Lo han sido todos los de esta Semana Santa, pero el Jueves, el día del “amor fraterno”, lo guardaré siempre en mi memoria de un modo especial. Coincidía con mi 88 cumpleaños –puesto que nací el mismo día que nació Santa Teresa- y quisieron celebrármelo, no sólo mis hermanas, con las que gocé inmensamente, sino también mis queridos amigos de Santa Anna con los que convivo día a día.

Pero eso fue sólo un detalle dentro de la grandeza de ese día del amor fraterno. La cosa empezó con una comida con los acogidos. En el precioso claustro de la Iglesia desayunan, comen y cenan diariamente, unos 200 acogidos, la mayoría de ellos duermen en la calle y en general todos son “sin techo”, aunque puedan ir a dormir –los que caben- en algún albergue o incluso puedan alquilar una habitación los más favorecidos, que son aquellos que han de escoger entre -“como o duermo”- y vienen a nuestra “mesa de fraternidad” porque si pagan la habitación ya no les queda para comer.

El Jueves santo –día del amor fraterno- un buen número de voluntarios y nosotros –Mossen Peio, Mossen Xavier Morlans, Pilar y yo- comimos con ellos y gozamos de sus conversaciones y sus cantos que amenizaba el cantautor Mossen Morlans.

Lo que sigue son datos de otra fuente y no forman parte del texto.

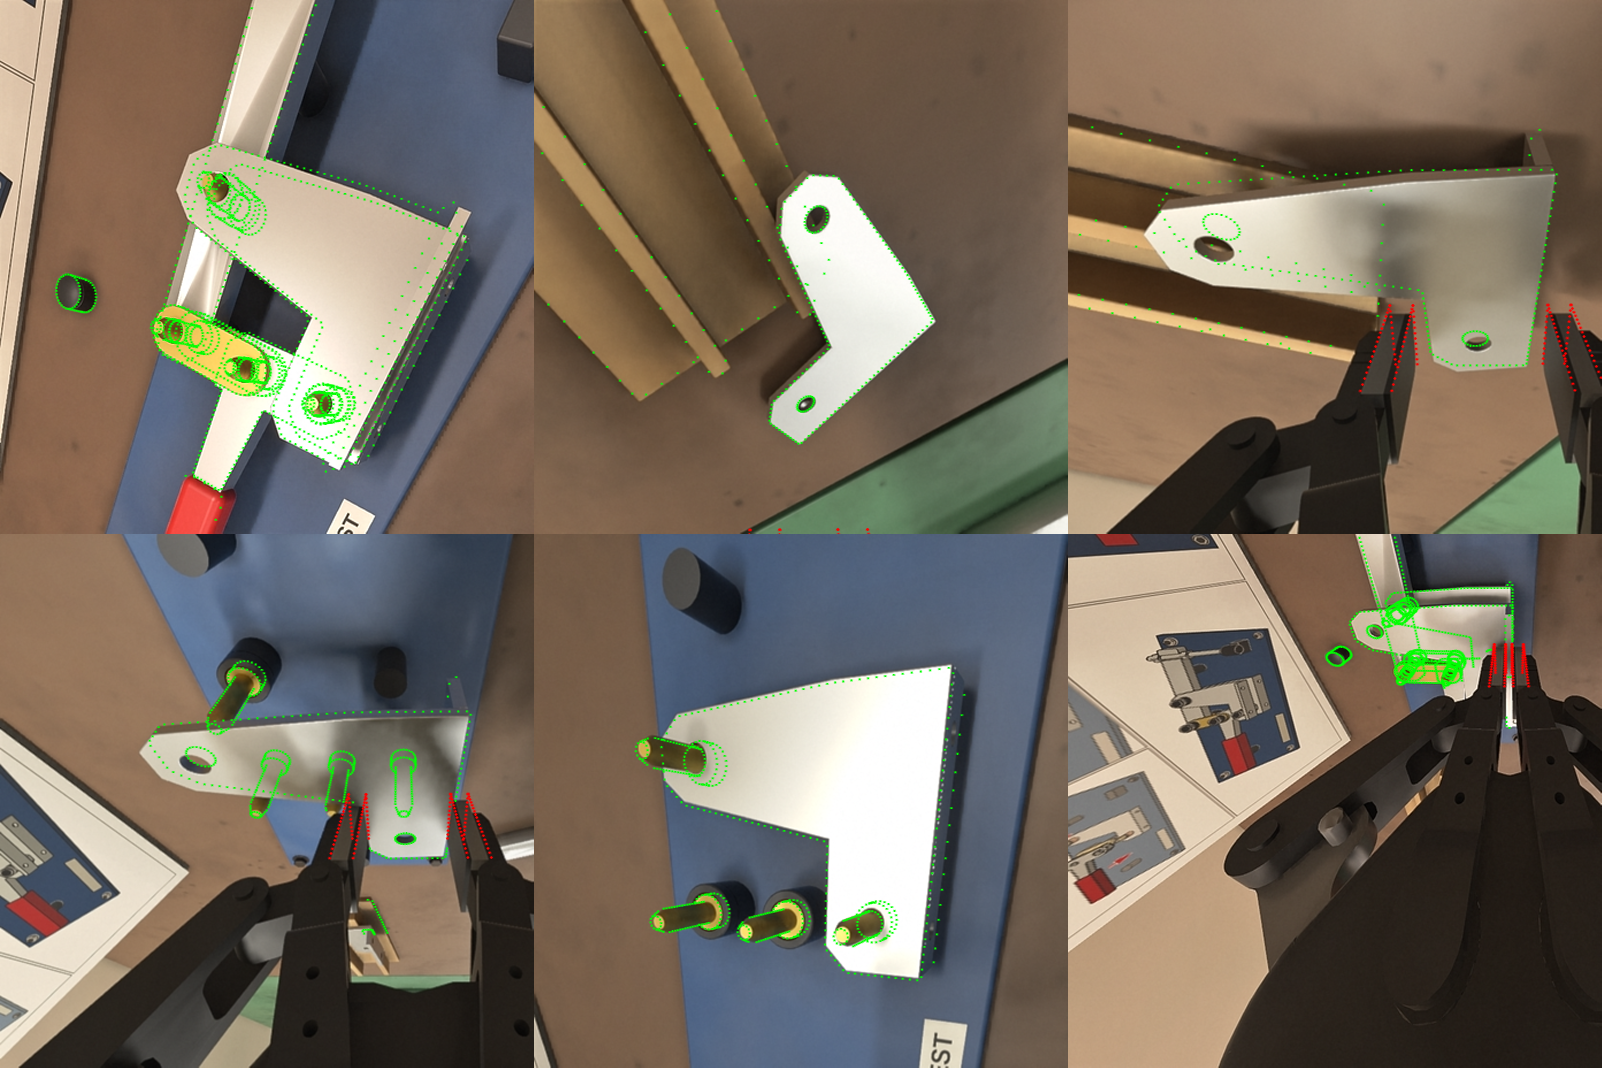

Pero también se había escogido ese día para celebrar –como hacemos cada mes- los cumpleaños de los que lo cumplen en él, tanto voluntarios como acogidos. Éramos unos veintitantos. Se repartieron los pasteles con velas entre todos y se gozó inmensamente con cantos y fraternidad. Aquel claustro gótico del siglo XV ya no ve pasear monjes en silencio, pero el gozo de la fraternidad lo hace tan sagrado como el silencio orante de los monjes.

Acabada la cena fraterna, un buen grupo de acogidos que no son musulmanes, como la inmensa mayoría de  los nuestros que celebraban al mismo tiempo el “Iftar” o cena del Ramadán, atendieron a nuestra llamada para participar de la “Cena del Señor”.

Yo tuve el honor de participar, haciendo pareja con uno de ellos, de la procesión de entrada con las 12 velas que adornaron primero el altar y que luego llevaríamos procesionalmente acompañando a los sacerdote para el monumento.  Y, así mismo, representar con ellos a uno de los doce “apóstoles” a los que nos lavaron los pies en ese recuadro que formamos en nuestra iglesia alrededor de la grandísima mesa que hace las veces de altar y alrededor de la cual nos sentamos los feligreses en varias filas de bancos cercanos a dicha mesa. Cosa que ayuda a vivir la Eucaristía con mucha más participación en cada momento.

Sentirnos tan cercanos, tan iguales, tan felices alrededor de la Mesa del Señor nos hermanó de tal manera que en algunos momentos no pudimos reprimir algunas lágrimas.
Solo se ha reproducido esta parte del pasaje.